La Cour administrative d’appel de Nancy, par une décision du 19 décembre 2025, statue sur les délais d’action en matière de responsabilité décennale. Un syndicat intercommunal a confié la rénovation d’un équipement nautique à un groupement de maîtrise d’œuvre et à plusieurs sociétés de construction en 2006. La réception des travaux a été prononcée avec effet au 30 janvier 2008 pour le lot relatif au carrelage de l’ouvrage. Des désordres importants affectant l’étanchéité et le revêtement de l’équipement sont apparus dès la période hivernale de l’année 2014. Le maître d’ouvrage n’a toutefois saisi le juge des référés du tribunal administratif de Besançon qu’au cours du mois de mars 2018. Le tribunal administratif de Besançon a rejeté la demande indemnitaire le 6 janvier 2022 car l’action engagée contre les constructeurs était prescrite. Le syndicat requérant soutient que le délai a été interrompu par le référé ou suspendu par une médiation lors d’une expertise amiable. La juridiction d’appel doit déterminer si des pourparlers informels ou une saisine tardive peuvent valablement empêcher l’extinction de la responsabilité des constructeurs. L’examen de la rigueur des délais de prescription précédera l’analyse de la régularité du jugement et de la portée de cette solution juridique.
I. La rigueur des délais d’action en garantie décennale
A. Le point de départ du délai et l’inefficacité d’un référé tardif
Le délai de dix ans court à compter de la réception, mettant fin aux rapports contractuels pour les désordres sans rapport avec les réserves initiales. La Cour rappelle que « la prescription de la responsabilité décennale des constructeurs est interrompue par une action en justice » si elle est régulière. En l’espèce, le délai expirait le 30 janvier 2018, alors que la demande d’expertise n’a été enregistrée que le 23 mars suivant. Une action introduite après l’expiration définitive du délai de dix ans ne peut produire aucun effet interruptif sur la garantie décennale. La solution souligne la nécessité d’agir avec diligence avant que la forclusion ne vienne protéger définitivement les intervenants à l’acte de construire.

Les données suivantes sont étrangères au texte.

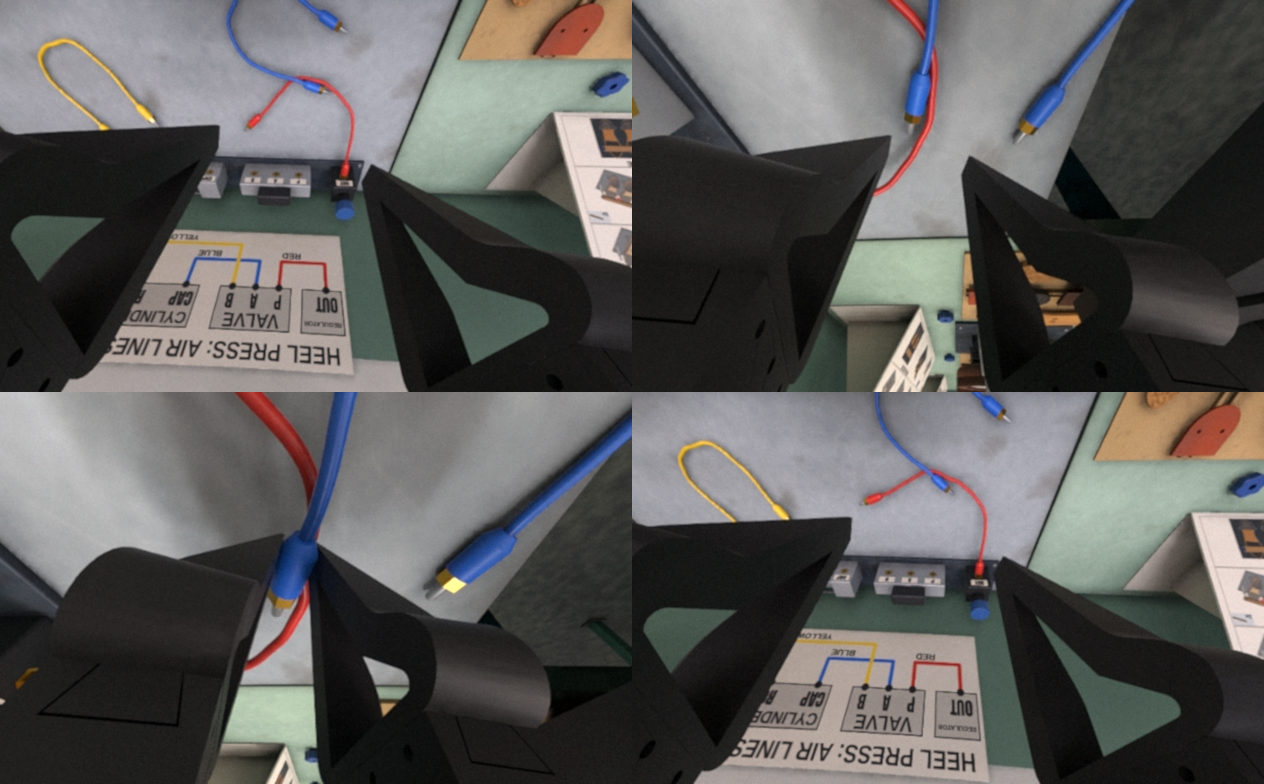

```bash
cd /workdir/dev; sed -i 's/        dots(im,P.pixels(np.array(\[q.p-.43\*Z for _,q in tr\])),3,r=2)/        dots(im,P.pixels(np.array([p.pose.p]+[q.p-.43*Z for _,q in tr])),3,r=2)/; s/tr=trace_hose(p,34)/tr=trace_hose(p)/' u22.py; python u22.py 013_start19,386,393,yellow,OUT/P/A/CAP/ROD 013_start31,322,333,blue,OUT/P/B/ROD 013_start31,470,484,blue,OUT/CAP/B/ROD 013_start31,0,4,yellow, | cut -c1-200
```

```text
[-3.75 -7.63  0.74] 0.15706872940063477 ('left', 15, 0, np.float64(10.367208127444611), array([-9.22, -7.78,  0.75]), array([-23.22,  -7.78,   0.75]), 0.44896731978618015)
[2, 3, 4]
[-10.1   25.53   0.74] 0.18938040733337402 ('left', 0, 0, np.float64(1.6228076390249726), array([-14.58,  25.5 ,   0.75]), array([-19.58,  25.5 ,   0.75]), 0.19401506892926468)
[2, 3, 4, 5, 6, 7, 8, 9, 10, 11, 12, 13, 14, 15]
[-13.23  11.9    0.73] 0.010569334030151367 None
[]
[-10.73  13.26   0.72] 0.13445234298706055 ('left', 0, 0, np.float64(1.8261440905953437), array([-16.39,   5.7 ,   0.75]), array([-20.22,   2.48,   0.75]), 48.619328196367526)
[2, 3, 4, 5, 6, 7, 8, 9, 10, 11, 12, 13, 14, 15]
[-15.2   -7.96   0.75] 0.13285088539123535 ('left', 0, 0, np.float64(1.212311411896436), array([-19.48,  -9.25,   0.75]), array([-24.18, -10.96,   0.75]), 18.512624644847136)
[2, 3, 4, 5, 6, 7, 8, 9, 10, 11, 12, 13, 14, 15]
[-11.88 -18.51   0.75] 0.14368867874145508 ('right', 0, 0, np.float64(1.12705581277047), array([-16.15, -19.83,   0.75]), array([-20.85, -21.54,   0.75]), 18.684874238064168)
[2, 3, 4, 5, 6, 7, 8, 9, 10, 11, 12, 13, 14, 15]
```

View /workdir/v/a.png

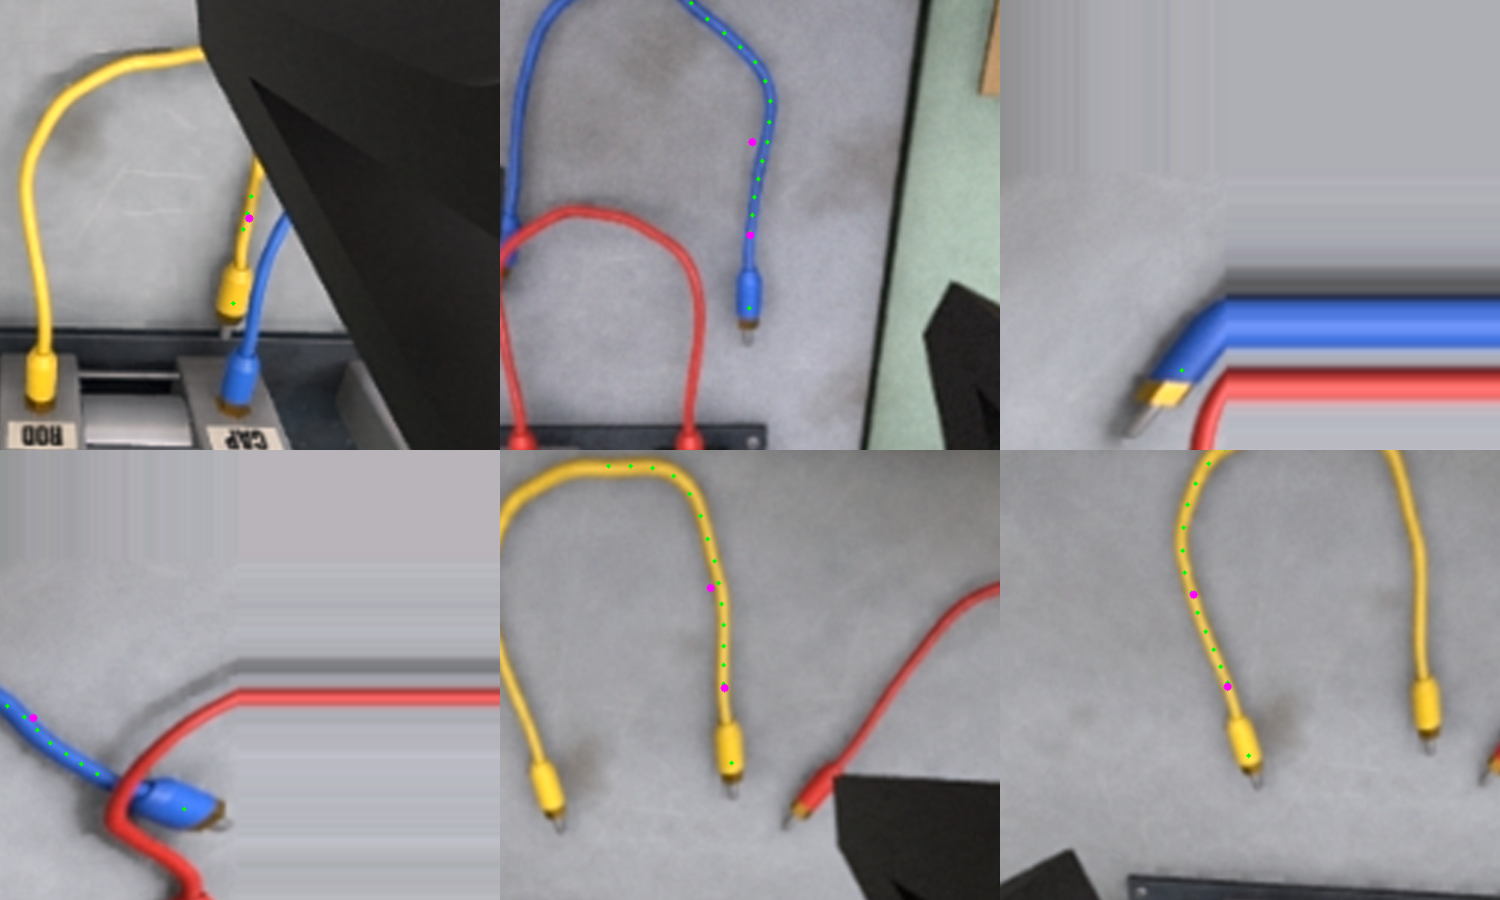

B. Le rejet d’une qualification extensive de la médiation suspensive
Le requérant invoquait également la suspension du délai au motif qu’une expertise amiable et un projet de transaction traduiraient une mission de médiation. L’article L. 213-6 du code de justice administrative prévoit que les prescriptions sont suspendues dès que les parties conviennent de recourir à une médiation. Toutefois, les juges d’appel considèrent que l’organisation d’une expertise par un assureur ne suffit pas à caractériser l’entrée dans un tel processus. Il n’était pas établi que les constructeurs « auraient accepté de s’engager dans un processus de médiation » au sens des dispositions législatives. Cette interprétation restrictive préserve la distinction nécessaire entre les négociations informelles et la procédure de médiation structurée définie par les textes.
II. La protection du contradictoire et la portée de la solution
A. Une approche pragmatique du traitement des notes en délibéré
Sur le plan procédural, le syndicat contestait la régularité du jugement car les notes en délibéré n’auraient pas été suffisamment prises en compte. Le juge doit prendre connaissance de ces notes mais n’est tenu de rouvrir l’instruction que dans des hypothèses juridiques très précises. Une telle obligation ne s’impose que si la note contient « l’exposé d’une circonstance de fait » nouvelle ou un moyen d’ordre public. Le tribunal administratif de Besançon a régulièrement visé les notes produites sans que leur contenu n’impose de soumettre à nouveau les éléments au contradictoire. Cette position confirme la liberté souveraine de la formation de jugement dans l’appréciation de l’utilité d’une réouverture de l’instruction.
B. La confirmation d’une sécurité juridique accrue pour les constructeurs
L’arrêt s’inscrit dans une jurisprudence constante visant à garantir la stabilité des situations juridiques une fois le délai de dix ans expiré. En refusant de qualifier l’expertise amiable de médiation suspensive, la juridiction évite une extension incontrôlée des délais au détriment des constructeurs. La décision rappelle aux maîtres d’ouvrage que seule une convention explicite de médiation ou une saisine opportune permet de sauvegarder leurs droits. Cette solution équilibrée protège les constructeurs contre des recours tardifs tout en précisant les formalités strictes pour interrompre valablement la prescription. La confirmation du jugement initial renforce ainsi l’efficacité de la prescription décennale comme instrument de sécurité économique dans le secteur public.